Nanoscale Fluidic Technologies for Rapidly Sequencing Single DNA Molecules

用于快速测序单个 DNA 分子的纳米级流体技术

• 批准号: 7688684
• 负责人: JOHN Michael RAMSEY
• 金额: $ 92.81万
• 依托单位: UNIV OF NORTH CAROLINA CHAPEL HILL
• 依托单位国家: 美国
• 财政年份: 2004
• 资助国家: 美国
• 起止时间: 2004-09-30 至 2013-08-31
• 项目状态: 已结题
• 来源: https://reporter.nih.gov/project-details/7688684
• 关键词: Address; Arts; Attention; Base Pairing; Charge; Chemistry; DNA; Development; Devices; Dimensions; Discipline; Electrodes; Electron Transport; Electronics; Electrons; Experimental Designs; Future; Genetic; Genomics; Goals; Growth; Individual; International; Laboratories; Lateral; Lead; Length; Liquid substance; Measurement; Measures; Mechanics; Mediation; Metals; Molecular; Nanoscale Fluidic Technology; North Carolina; Nucleotides; Physics; Polymers; Polynucleotides; Positioning Attribute; Probability; Procedures; Research; Resolution; Science; Scientist; Semiconductors; Silicon; Structure; System; Technology; Tennessee; Time; Universities; Variant; Vertebral column; Work; base; commercially viable technology; interest; member; molecular dynamics; molecular scale; multidisciplinary; nanochannel; nanofabrication; nanofluidic; nanopore; nanoscale; nanowire; novel; particle beam; programs; prototype; quantum; research study; seal; simulation; single molecule; solid state; theories; tool; tool development

DESCRIPTION (provided by applicant): A research program is proposed for achieving the goal of sequencing single molecules of DNA using transverse conductance probes located in a nanoscale channel.

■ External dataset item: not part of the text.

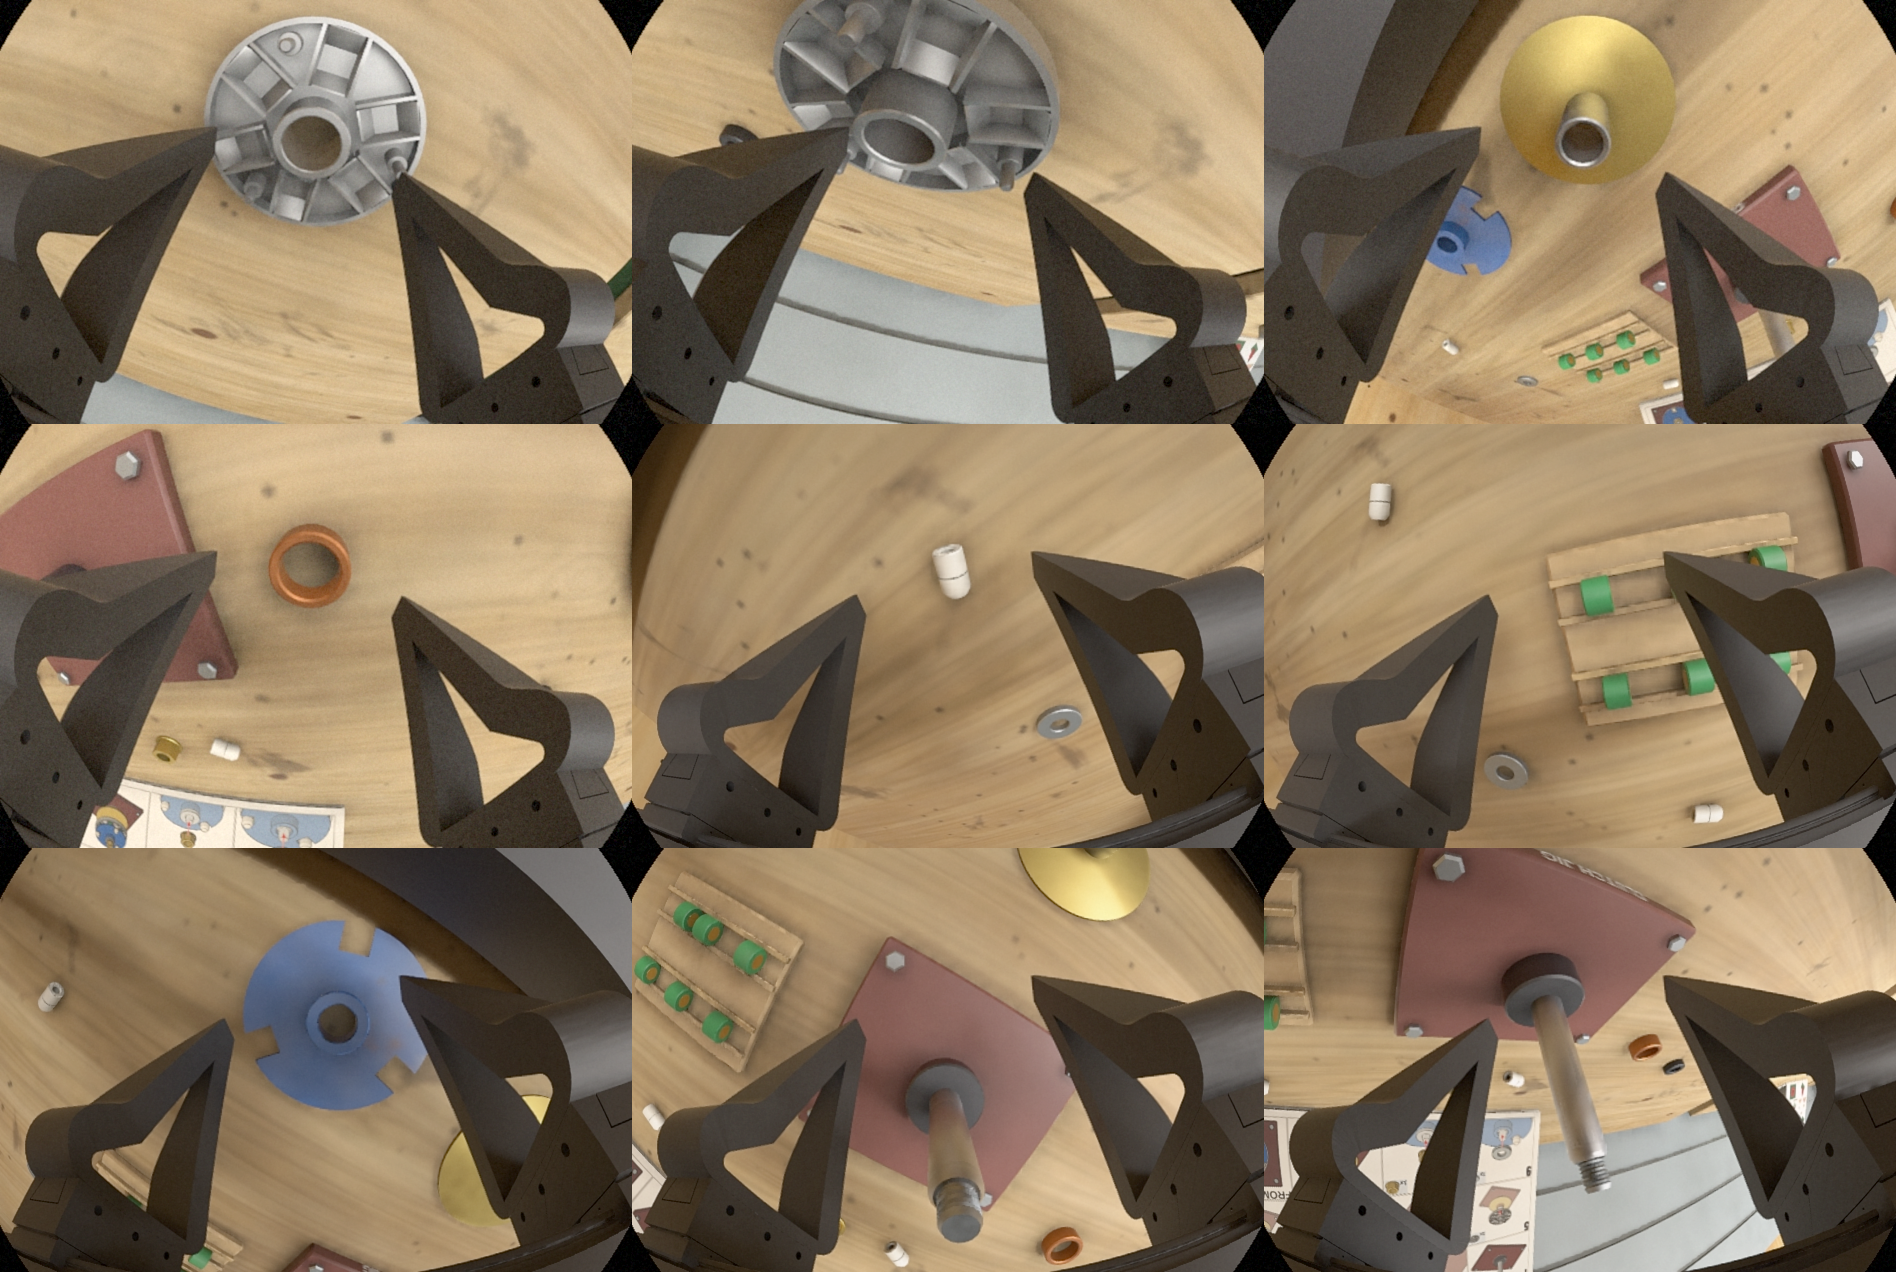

We believe, based upon first principle calculations, that the individual nucleotides making up a single strand polynucleotide can be distinguished by measuring the electrical tunneling current through the individual monomeric units perpendicular to the polymer backbone. The execution of this measurement strategy requires the development of at least two technological capabilities; the formation of nanometer scale fluidic channels for the localization of the polynucleotide and the formation of opposed conductance probes with these channels with nanoscale spacing and lateral extent. Nanoscale in the context of these experiments must truly be of molecular scale, in the range of about 1-2 nm. A combination of bottom-up and top-down nanofabrication strategies will be explored for the fabrication of devices that will allow demonstration of proof-of-principle concepts and further refinement to achieve single base-pair resolution. Our specific aims are listed below. * Develop top-down fabrication procedures for formation of fluidic nanochannels containing lateral dimensions of 2 nm or less. * Demonstration and characterization of ss DNA translocation through nanoscale channels. * Develop bottom-up fabrication strategies of nanoelectrodes with a lateral extent of less than 2 nm. Our discovery of unilateral epitaxial nanowire growth on (100) silicon will be developed to allow fabrication of these electrodes. * Experimentally characterize electron transport probability distribution functions and compare to theoretical simulations. * Determine experimental feasibility of distinguishing different types of nucleotides. Assignment error versus translocation rates will be experimentally determined and compared to simulations. * Single-base resolution by transverse electrode conductance measurements will be demonstrated.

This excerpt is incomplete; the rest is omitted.